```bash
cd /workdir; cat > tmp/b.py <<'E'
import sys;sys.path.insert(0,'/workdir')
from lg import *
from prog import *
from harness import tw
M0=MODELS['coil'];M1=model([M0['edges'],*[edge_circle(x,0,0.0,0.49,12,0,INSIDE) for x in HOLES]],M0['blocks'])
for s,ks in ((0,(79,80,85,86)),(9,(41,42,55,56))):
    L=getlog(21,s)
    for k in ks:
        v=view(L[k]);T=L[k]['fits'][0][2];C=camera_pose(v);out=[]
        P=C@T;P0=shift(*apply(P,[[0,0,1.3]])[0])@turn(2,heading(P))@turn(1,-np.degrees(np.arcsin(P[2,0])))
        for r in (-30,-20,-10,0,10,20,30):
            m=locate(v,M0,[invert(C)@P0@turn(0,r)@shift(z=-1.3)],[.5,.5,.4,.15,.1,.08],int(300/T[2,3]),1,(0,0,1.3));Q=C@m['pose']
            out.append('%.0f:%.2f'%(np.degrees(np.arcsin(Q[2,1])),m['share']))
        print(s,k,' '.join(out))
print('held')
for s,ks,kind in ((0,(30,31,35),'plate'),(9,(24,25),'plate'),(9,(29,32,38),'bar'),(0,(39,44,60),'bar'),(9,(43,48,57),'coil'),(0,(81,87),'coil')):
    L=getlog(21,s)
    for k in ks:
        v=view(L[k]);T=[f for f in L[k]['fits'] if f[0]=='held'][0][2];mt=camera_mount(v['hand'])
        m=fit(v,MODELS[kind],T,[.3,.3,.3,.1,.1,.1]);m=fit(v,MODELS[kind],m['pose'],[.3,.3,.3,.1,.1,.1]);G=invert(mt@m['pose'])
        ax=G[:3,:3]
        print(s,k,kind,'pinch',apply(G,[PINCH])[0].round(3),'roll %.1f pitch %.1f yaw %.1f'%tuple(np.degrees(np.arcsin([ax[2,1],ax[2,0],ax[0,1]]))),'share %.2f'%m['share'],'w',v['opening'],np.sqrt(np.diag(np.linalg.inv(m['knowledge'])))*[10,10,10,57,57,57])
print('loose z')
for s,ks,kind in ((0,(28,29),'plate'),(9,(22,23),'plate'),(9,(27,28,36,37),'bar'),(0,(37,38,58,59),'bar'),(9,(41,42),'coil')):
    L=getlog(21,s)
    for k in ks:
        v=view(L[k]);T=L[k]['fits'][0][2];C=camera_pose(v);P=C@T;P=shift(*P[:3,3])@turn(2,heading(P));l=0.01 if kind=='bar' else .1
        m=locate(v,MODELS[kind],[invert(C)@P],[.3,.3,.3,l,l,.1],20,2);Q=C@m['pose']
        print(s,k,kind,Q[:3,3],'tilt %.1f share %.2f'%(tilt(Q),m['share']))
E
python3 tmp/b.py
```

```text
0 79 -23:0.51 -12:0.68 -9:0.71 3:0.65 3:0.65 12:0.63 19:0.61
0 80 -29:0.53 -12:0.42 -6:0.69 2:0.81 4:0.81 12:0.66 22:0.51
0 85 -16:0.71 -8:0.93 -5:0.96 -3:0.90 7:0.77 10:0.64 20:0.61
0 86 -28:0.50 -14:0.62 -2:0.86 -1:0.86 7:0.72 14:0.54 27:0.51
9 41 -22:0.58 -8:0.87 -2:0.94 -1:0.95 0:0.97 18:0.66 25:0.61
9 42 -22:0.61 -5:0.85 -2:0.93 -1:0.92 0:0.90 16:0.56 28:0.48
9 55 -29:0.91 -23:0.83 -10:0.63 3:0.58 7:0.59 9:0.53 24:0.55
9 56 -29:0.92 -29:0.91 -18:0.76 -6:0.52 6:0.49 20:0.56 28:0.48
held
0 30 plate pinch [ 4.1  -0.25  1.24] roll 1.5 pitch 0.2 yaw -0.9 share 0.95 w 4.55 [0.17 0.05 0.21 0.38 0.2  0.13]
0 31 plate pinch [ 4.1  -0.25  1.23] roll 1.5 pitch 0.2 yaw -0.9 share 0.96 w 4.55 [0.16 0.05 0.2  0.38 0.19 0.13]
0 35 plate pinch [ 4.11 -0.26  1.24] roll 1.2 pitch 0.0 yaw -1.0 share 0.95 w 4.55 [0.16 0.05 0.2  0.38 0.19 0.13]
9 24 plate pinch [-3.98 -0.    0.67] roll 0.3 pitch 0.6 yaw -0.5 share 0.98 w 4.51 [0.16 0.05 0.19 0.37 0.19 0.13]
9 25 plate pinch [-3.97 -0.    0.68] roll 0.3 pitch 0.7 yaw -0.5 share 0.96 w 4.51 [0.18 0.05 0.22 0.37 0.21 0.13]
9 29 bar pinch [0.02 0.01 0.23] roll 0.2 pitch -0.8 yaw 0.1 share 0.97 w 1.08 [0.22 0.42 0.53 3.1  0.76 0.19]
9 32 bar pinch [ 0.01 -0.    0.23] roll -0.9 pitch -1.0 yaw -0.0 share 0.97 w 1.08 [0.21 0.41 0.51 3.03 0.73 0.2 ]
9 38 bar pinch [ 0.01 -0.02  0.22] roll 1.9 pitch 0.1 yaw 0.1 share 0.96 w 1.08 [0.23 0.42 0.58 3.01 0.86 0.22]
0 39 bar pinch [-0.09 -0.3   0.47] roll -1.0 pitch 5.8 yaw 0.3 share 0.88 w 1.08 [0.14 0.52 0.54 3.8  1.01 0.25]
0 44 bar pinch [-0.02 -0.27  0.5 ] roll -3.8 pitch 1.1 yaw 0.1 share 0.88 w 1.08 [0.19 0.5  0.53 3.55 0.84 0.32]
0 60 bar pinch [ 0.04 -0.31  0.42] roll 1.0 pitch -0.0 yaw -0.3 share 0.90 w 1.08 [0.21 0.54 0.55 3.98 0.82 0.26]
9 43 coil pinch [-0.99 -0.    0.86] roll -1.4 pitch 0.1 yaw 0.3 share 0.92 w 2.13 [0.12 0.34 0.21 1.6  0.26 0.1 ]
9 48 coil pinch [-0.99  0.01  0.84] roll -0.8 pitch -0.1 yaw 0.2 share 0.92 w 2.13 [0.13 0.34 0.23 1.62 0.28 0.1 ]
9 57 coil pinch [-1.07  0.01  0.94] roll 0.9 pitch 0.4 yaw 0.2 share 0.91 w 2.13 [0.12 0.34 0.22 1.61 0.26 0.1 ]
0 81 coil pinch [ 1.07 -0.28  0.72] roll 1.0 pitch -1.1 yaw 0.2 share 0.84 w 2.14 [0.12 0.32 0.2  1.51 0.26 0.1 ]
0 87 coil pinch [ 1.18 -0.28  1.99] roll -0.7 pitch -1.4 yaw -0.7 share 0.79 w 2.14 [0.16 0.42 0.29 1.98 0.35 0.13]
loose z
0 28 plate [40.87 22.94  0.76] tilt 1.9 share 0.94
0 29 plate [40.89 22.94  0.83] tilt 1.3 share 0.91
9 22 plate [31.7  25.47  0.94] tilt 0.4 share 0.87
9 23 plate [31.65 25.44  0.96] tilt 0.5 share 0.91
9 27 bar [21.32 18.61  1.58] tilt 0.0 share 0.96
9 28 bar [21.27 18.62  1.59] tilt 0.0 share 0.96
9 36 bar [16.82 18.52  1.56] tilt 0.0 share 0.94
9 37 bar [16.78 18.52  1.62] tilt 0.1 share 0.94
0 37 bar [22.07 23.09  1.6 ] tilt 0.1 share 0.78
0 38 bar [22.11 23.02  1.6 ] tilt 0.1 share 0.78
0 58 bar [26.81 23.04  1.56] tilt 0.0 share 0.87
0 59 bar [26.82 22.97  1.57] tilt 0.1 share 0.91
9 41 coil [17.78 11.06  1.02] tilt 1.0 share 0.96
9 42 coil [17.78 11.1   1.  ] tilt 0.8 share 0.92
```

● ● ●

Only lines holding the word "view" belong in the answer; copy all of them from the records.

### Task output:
        v=view(L[k]);T=L[k]['fits'][0][2];C=camera_pose(v);out=[]
        v=view(L[k]);T=[f for f in L[k]['fits'] if f[0]=='held'][0][2];mt=camera_mount(v['hand'])
        v=view(L[k]);T=L[k]['fits'][0][2];C=camera_pose(v);P=C@T;P=shift(*P[:3,3])@turn(2,heading(P));l=0.01 if kind=='bar' else .1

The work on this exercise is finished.